FUNDAMENTAL REVIEW FOR THE WEEK (10 - 14 June 2024)
The past week, right up to the last working day, passed strictly under the dictation of “risk” buyers. So on Friday morning, the key euro-dollar currency pair managed to overcome the level of 1.09 with direct access to the next key psychological milestone - 1.10. However, the “currency cards” turned out to be greatly mixed up by the published statistics on the American labor market.
After the April pause, the Bureau of Western Statistics again recorded a significant increase in the number of jobs in the United States - up to 272k against the forecast of 182k. This has reduced the rather serious degree of tension regarding overseas monetary policy, which many experts call too protectionist, with inflated interest rates on loans, which contradicts the basis of a capitalist economy.

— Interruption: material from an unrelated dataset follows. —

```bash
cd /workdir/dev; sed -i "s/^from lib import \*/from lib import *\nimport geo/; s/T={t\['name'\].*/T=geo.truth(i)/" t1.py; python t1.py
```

Good data on the labor market allows the American banking regulator not to rush too quickly to reduce the discount rate and postpone the first rate cut to a later date. For now, the most realistic option is the September FOMC meeting. It was the expectations of more active actions by the Fed in relation to lowering interest rates that put quite serious pressure on the dollar, especially in the last few weeks. Now, most likely, this issue will now be postponed to a later date. For now, the most realistic option is the September FOMC meeting.
This week begins with a rather unexpected outcome of the EU parliamentary elections - a strong lag among the ruling parties - especially in France and Germany. The result is early elections to the French parliament, initiated by Macron, and a blow to the euro in the form of a gap at the opening. Often such price gaps are “emotional”, the price tries to close quite quickly, but then - you will need to look at the price reaction near the zone of the current “watershed” of purchases and sales. Now it is at 1.0814-1.0839.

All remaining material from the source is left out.